/ 23 April 1999

Mbeki’s virtues and vices

Howard Barrell

THE LIFE AND TIMES OF THABO MBEKI by Adrian Hadland and Jovial Rantao (Zebra)

Our political institutions in South Africa are immature and largely untested. Our system of proportional representation places parliamentary seats more within the gift of party bosses than of bodies of voters. And internal African National Congress processes allow for the fairly arbitrary “redeployment” of high-calibre members at the behest of the party executive and president.

These factors combine to make the personalities of those at the top of the ANC inordinately important to our future success or failure as a democracy. Do they have the good sense to recognise the vital role dissent and debate have to play in securing our democracy? Do they have the wisdom to ensure there is a contest of ideas in which the best triumph, rather than inferior alternatives suggested by powerful individuals? Do they have the courage to throw out old beliefs, which demonstrably have not worked anywhere in the world, as they try to address the poverty and joblessness upon whose solution the survival of our democracy depends?

Ten years down the line we will have a fairly good idea of the answers to those questions. Many of them will have been answered by the personality of Thabo Mbeki who, at that point, will be preparing to step down as president. His second term will have come to an end, and he will be in the process of abiding by the existing constitutional provision which limits any individual’s occupation of the office to two five-year terms. We hope.

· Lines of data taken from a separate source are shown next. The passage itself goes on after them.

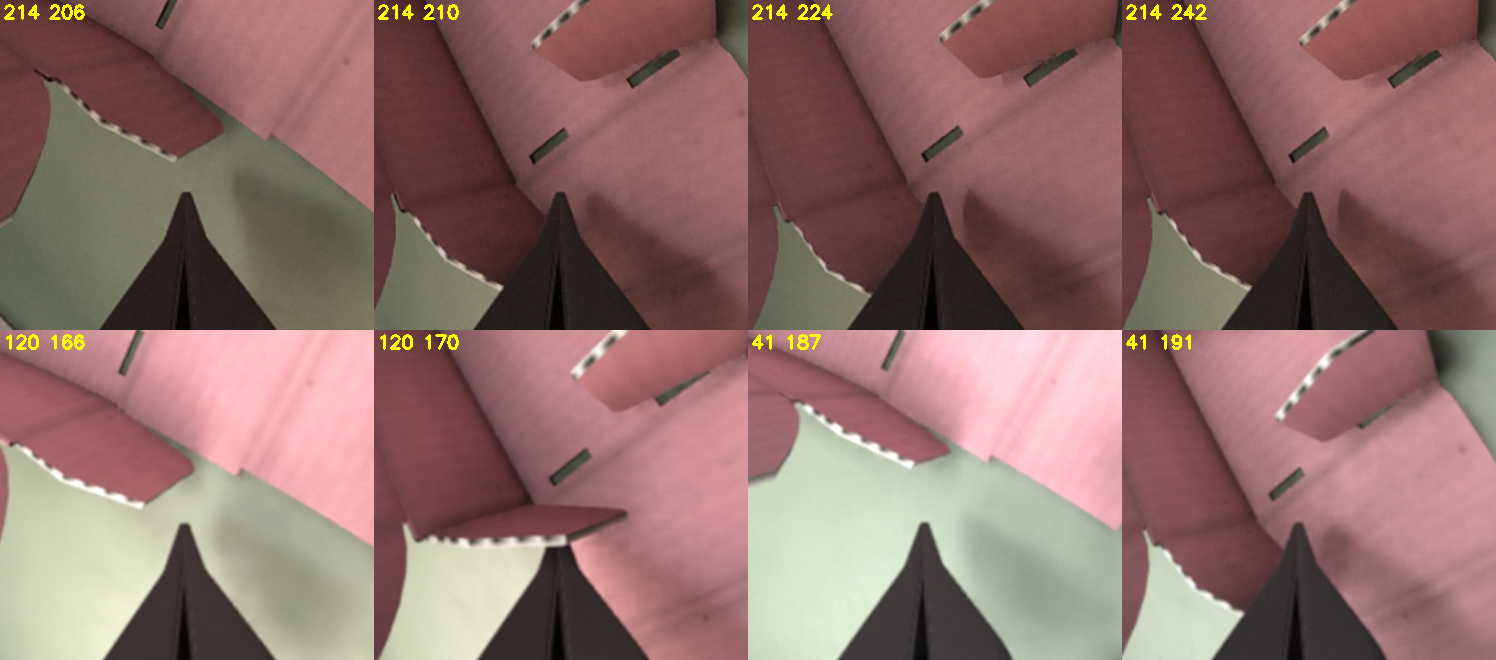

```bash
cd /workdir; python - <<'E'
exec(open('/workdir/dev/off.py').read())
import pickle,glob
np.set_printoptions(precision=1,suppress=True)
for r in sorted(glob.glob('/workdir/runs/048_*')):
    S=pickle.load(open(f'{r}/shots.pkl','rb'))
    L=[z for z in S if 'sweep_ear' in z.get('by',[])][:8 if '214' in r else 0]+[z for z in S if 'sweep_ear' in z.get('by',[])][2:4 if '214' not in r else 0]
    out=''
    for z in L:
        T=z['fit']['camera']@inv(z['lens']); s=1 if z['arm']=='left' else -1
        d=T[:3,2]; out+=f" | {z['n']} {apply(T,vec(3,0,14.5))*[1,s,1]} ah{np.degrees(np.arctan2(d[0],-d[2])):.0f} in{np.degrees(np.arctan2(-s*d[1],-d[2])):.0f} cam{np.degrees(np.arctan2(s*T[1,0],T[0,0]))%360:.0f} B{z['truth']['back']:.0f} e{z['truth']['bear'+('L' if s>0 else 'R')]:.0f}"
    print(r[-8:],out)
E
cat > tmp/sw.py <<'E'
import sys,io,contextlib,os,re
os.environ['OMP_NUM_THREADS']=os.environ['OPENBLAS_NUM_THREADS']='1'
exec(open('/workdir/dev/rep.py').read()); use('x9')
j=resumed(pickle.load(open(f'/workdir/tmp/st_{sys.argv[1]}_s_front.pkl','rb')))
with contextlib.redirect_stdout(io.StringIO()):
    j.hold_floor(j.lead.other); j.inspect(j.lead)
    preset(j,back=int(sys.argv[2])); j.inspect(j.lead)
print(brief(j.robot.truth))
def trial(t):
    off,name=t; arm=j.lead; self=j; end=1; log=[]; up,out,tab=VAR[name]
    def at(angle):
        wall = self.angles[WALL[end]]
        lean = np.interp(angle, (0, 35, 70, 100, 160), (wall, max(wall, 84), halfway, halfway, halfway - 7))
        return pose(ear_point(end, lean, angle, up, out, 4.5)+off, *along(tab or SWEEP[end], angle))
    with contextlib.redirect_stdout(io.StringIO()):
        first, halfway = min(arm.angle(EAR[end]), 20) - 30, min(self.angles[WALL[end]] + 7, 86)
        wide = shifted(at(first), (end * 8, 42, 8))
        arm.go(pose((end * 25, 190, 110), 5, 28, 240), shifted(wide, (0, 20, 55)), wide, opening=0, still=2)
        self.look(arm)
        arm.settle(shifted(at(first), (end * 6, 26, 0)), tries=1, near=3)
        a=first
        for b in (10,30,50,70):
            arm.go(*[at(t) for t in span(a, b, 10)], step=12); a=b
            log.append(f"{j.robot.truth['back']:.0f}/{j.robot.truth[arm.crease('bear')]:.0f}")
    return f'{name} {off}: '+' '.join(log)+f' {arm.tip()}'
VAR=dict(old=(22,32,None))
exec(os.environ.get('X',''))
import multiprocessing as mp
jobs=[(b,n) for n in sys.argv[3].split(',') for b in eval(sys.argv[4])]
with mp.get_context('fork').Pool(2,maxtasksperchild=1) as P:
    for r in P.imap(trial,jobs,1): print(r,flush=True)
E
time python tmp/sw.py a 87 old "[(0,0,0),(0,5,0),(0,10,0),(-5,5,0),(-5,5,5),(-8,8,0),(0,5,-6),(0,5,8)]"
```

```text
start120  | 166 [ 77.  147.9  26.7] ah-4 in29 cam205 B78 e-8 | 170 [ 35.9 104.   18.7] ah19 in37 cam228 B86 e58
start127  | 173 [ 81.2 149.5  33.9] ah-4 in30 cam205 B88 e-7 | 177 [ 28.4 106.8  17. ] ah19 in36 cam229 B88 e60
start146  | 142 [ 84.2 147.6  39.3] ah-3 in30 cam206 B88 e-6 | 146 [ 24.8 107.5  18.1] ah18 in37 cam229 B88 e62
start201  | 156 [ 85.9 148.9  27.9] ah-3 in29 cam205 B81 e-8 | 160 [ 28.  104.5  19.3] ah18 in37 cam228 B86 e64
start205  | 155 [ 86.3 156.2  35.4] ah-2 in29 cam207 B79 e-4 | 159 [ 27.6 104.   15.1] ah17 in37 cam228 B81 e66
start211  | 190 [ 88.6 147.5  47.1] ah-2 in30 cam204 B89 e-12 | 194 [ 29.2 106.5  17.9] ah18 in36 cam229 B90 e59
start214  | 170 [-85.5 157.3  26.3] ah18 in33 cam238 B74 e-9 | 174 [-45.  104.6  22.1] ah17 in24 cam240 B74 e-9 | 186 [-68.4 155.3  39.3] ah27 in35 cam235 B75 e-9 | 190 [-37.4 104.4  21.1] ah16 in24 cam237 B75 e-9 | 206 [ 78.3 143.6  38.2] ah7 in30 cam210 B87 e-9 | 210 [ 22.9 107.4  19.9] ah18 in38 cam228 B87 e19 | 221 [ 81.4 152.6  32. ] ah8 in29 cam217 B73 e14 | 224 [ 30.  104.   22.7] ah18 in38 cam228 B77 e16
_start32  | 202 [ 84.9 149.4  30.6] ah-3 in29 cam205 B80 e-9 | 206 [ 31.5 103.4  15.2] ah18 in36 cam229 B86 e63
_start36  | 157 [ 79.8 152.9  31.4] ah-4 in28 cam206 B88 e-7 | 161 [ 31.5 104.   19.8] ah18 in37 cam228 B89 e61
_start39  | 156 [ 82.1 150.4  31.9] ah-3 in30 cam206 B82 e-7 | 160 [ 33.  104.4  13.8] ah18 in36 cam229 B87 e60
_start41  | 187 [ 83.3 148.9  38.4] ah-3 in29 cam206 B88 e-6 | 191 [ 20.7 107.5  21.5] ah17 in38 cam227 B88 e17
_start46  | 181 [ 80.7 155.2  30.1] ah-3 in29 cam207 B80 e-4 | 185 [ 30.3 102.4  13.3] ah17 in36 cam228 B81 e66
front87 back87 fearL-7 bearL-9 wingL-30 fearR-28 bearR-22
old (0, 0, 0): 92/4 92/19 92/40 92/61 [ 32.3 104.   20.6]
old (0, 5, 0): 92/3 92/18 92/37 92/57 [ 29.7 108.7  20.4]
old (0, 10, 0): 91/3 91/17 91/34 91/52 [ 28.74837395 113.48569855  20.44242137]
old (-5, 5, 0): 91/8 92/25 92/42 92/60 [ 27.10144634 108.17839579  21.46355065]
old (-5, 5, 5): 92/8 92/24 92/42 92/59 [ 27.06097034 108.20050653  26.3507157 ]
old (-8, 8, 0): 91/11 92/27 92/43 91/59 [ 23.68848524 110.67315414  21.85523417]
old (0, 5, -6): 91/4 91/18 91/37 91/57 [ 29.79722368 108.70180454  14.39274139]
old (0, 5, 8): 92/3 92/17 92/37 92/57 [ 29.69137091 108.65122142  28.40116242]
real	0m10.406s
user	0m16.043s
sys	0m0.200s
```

In view of these institutional patterns and uncertainties, any serious attempt to throw additional light on Mbeki and his character is welcome. What Adrian Hadland and Jovial Rantao have produced is a well-written, easy-to-read account of “the life and times of Thabo Mbeki” in which even the few who claim to know the man well are likely to find new insights into the enigma that he is.

Hadland, assistant editor on The Sunday Independent and its parliamentary correspondent, and Rantao, political correspondent of The Star, have combined others’ research and conclusions with original work of their own. They have interviewed Mbeki’s parents, friends and some of his closer political comrades.

Hadland and Rantao have also, evidently, had some – very limited – co-operation from Mbeki himself. This is unlikely to have been for lack of effort on their part. Equally, Mbeki is free to decide with which of his aspirant biographers he should co-operate and to what degree. Yet in being so shy of his biographers in this instance, Mbeki may have squandered an opportunity to deepen substantially his relationship with the country he is about to lead. Hadland and Rantao are credible, senior political journalists. On the evidence provided by this book, they would have dealt sensitively and seriously with any more intimate material to which they had been granted access.

As it is, Hadland and Rantao have produced a brief biography well balanced in its treatment of what some see as Mbeki’s virtues, others as his faults. More serious and detailed studies of Mbeki will doubtless come in future years. Until then, this book will be a must-read for journalists, diplomats, politicians – in fact for any South African or foreigner wanting to understand this country and its political processes in the next few years.

In writing this biography of Mbeki, Hadland and Rantao have also done a service for South African journalism. Too few of our journalists have been willing to write longer contemporary history – a process in which they are often privileged observers. When they have done so – as in the case of Allister Sparks – the results have been very valuable. Hadland and Rantao have struck a further blow in the battle to re-skill South African journalism after the ravages of the past.

The main impression their book leaves behind is that, to no lesser extent than in the case of Nelson Mandela, the struggle has been Thabo Mbeki’s life.

He suffered greatly as a child and young man for his parents’ preoccupation with politics and from the banal brutality of apartheid’s rules and the petty officials who carried them out. His family was torn apart. Yet the story Hadland and Rantao tell is, simultaneously, one of enormous hope. For Mbeki’s story is one about the triumph of an extraordinary intelligence: of how a bookish young boy learnt to employ reason and an empathetic insight into others as weapons in a struggle for peace in South Africa that has borne miraculous fruit since 1989.